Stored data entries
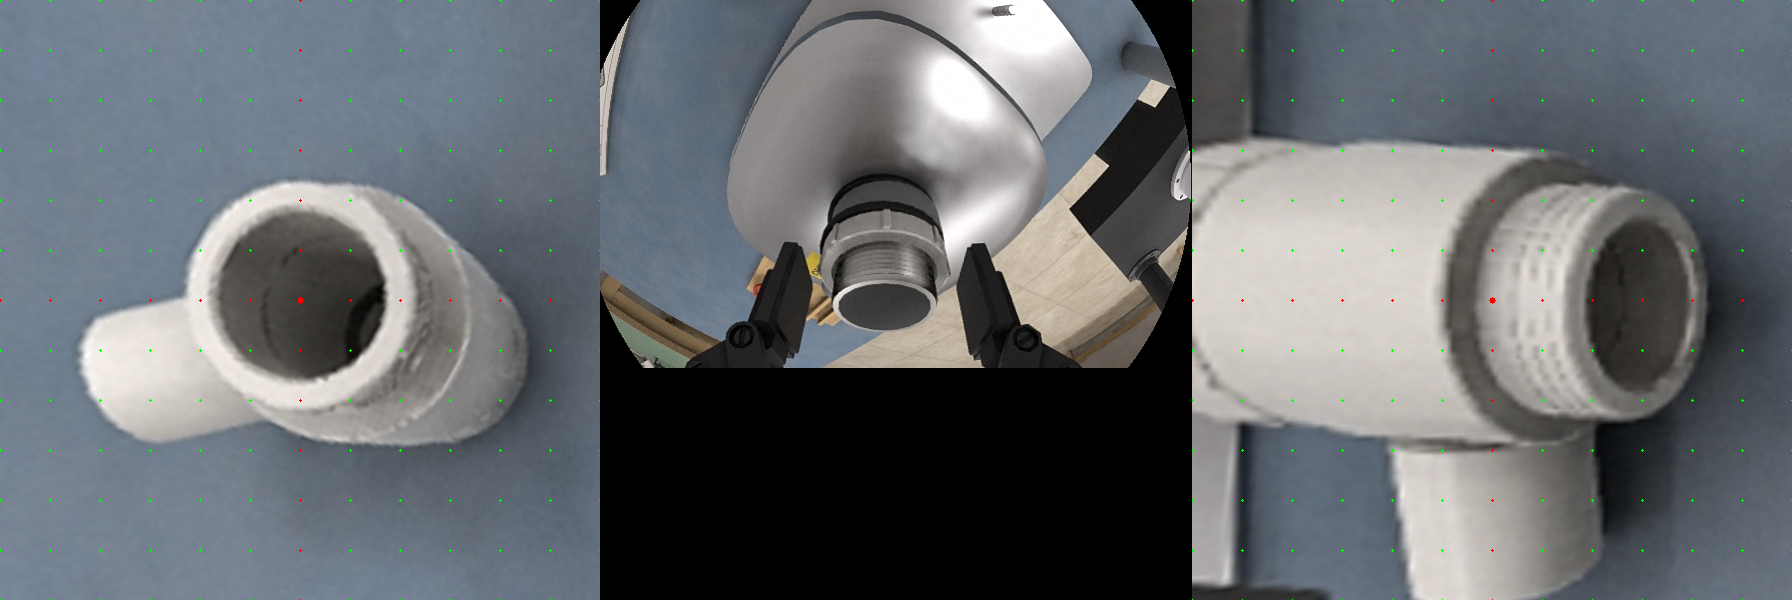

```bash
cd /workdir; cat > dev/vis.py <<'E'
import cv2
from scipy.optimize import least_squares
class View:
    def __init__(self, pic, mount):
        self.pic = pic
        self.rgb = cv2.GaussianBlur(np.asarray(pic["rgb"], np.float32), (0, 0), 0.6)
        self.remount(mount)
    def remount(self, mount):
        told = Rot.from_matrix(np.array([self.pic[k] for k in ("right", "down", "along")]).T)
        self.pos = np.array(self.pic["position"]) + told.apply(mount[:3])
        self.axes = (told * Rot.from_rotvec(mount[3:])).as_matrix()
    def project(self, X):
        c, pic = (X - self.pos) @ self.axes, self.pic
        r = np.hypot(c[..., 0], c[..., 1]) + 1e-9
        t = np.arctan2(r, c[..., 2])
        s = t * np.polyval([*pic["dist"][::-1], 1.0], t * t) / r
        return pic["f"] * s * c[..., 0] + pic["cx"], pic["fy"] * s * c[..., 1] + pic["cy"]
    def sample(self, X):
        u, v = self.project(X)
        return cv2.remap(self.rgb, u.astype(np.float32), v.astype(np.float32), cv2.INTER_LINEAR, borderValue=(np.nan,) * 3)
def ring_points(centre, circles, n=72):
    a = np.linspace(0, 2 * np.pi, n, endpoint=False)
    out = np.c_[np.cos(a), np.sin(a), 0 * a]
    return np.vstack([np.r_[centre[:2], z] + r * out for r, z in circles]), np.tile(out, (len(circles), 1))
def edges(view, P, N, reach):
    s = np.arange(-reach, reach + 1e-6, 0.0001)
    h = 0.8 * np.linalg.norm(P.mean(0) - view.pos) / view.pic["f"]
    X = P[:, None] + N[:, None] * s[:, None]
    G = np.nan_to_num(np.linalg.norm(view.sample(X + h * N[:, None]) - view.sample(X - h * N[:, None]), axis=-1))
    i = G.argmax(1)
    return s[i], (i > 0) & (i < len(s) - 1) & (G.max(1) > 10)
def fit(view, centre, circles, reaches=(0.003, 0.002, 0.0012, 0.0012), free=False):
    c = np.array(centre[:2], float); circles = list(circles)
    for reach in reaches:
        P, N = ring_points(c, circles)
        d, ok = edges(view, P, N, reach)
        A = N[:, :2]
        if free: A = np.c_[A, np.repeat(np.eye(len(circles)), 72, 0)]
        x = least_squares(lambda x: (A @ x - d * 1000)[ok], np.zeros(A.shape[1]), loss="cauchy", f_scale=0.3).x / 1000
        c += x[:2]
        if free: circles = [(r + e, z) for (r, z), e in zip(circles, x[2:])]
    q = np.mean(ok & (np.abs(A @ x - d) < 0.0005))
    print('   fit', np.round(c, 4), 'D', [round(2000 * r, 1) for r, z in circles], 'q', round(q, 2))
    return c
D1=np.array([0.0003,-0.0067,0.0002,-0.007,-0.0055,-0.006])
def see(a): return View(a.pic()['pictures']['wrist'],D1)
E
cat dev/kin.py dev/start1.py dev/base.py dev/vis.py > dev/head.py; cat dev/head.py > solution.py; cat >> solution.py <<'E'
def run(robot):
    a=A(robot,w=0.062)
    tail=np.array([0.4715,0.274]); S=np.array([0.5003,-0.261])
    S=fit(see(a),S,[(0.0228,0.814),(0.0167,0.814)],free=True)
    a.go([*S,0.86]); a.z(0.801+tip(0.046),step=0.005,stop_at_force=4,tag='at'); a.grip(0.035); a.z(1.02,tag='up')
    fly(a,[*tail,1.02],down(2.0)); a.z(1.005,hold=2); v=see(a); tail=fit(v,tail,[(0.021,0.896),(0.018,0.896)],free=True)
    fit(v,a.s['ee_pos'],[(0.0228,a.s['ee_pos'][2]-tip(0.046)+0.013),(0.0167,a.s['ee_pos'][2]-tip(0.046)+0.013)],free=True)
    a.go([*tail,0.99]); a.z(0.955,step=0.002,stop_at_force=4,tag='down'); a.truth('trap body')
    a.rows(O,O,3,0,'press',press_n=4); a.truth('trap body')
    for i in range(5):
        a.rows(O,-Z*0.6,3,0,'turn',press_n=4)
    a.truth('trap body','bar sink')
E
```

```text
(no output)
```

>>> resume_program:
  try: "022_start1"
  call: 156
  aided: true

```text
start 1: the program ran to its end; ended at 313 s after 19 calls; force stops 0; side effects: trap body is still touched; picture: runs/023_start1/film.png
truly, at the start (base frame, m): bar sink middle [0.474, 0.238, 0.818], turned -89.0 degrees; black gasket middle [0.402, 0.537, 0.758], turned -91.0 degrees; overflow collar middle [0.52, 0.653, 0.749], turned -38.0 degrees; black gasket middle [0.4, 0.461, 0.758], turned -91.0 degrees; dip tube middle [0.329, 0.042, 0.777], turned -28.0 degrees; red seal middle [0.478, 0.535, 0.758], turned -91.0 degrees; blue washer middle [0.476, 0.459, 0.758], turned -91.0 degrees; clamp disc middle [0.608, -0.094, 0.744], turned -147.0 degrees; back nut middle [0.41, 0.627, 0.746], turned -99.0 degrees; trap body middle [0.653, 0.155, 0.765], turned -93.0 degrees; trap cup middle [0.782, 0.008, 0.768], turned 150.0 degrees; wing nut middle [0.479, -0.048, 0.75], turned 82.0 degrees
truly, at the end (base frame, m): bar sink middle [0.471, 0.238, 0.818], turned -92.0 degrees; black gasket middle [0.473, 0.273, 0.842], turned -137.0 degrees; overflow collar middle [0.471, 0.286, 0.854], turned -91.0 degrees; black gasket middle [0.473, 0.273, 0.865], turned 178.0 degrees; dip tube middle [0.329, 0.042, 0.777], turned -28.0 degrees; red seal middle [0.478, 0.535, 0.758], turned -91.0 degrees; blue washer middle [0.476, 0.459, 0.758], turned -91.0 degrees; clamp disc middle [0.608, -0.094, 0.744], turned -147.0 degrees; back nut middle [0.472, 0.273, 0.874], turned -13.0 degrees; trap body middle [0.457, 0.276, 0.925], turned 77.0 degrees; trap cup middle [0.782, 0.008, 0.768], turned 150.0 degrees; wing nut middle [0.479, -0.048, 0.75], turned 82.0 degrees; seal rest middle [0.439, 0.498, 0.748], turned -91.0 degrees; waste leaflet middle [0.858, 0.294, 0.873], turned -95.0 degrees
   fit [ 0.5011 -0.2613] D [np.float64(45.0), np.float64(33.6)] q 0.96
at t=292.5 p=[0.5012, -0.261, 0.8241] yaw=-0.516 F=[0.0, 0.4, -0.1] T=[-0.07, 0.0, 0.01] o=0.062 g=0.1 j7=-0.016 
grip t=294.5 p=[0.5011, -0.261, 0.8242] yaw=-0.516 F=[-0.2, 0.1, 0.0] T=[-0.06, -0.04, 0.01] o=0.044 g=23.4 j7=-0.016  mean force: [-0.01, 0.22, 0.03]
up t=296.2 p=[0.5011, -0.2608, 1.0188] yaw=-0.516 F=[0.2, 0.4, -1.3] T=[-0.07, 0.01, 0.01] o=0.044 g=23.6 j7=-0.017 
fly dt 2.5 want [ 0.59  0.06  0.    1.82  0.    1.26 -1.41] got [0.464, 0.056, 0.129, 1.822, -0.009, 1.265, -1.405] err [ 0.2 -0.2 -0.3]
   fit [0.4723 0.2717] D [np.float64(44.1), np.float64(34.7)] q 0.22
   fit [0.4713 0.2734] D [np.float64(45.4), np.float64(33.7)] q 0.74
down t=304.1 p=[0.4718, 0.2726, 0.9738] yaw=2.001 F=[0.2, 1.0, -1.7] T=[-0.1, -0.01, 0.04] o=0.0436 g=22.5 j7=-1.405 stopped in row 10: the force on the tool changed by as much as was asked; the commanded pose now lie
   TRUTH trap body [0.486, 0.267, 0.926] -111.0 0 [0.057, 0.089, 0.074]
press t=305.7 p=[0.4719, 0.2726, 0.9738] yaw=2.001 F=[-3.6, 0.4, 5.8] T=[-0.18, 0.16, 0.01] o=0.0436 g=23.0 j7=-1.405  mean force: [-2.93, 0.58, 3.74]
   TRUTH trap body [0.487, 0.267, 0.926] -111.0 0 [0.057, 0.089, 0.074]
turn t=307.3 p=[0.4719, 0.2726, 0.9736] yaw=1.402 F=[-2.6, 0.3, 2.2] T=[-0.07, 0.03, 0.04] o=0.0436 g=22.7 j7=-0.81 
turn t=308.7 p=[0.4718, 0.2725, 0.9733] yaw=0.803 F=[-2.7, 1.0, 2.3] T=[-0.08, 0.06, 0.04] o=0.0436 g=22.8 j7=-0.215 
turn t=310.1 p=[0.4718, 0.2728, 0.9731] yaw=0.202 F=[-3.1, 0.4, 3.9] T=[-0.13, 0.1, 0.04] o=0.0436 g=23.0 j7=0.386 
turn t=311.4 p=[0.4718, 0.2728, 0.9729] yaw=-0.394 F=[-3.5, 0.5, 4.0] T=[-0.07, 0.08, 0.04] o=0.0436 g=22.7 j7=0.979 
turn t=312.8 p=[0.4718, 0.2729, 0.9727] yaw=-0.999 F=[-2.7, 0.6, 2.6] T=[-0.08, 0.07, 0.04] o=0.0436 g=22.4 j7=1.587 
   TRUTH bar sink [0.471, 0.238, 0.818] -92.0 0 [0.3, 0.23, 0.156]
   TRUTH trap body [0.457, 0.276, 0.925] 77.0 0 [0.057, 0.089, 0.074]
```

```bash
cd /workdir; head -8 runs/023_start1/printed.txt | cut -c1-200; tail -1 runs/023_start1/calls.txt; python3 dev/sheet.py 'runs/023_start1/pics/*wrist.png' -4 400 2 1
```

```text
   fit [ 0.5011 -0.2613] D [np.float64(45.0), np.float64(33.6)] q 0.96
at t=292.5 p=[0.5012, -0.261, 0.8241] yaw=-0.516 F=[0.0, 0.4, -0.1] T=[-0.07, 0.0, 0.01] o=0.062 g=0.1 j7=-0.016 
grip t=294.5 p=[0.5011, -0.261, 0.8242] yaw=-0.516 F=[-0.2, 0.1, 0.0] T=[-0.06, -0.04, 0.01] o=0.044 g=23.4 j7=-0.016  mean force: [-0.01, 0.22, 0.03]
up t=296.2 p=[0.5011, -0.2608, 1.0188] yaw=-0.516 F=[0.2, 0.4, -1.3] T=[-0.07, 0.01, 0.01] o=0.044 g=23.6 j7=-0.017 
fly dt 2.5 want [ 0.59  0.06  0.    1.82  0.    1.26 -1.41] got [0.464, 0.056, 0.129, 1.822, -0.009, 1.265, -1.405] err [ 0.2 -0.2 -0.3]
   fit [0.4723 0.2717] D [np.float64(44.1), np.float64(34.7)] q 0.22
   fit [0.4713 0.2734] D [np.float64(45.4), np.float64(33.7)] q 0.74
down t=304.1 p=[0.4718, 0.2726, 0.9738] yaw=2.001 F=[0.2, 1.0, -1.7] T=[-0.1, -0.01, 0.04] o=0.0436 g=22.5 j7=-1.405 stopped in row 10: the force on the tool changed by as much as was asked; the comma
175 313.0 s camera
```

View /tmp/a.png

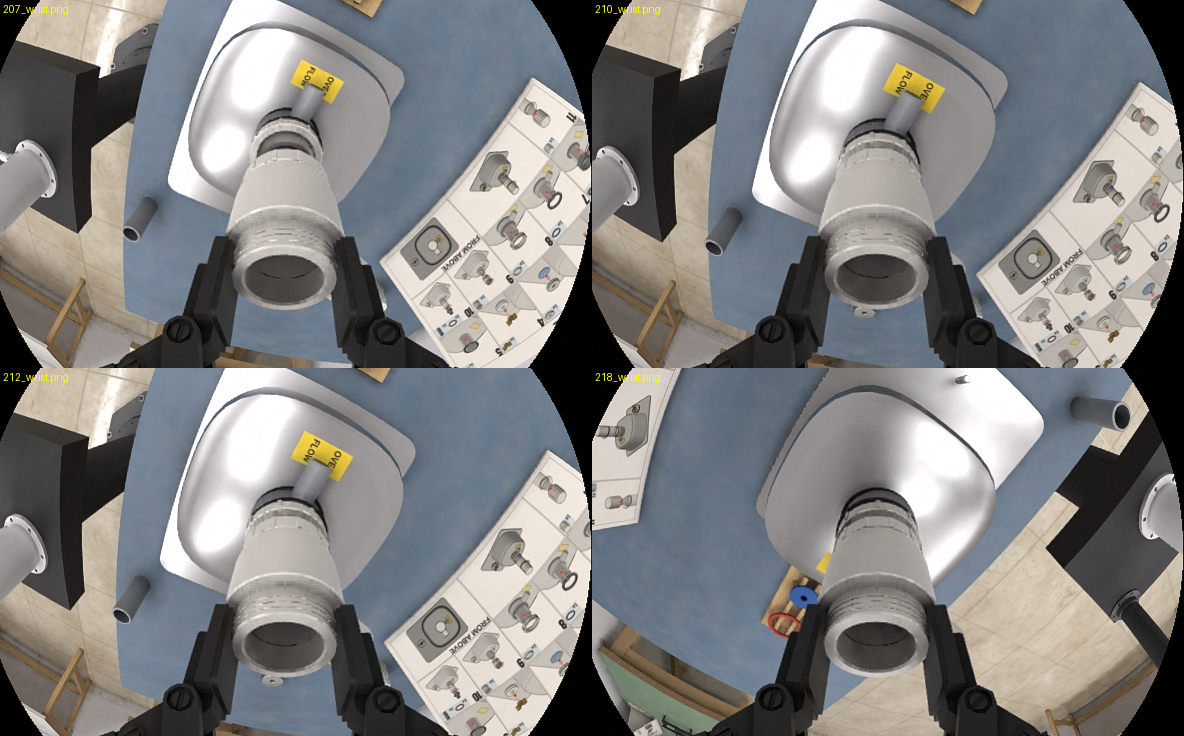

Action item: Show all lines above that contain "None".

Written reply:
    X = P[:, None] + N[:, None] * s[:, None]
    G = np.nan_to_num(np.linalg.norm(view.sample(X + h * N[:, None]) - view.sample(X - h * N[:, None]), axis=-1))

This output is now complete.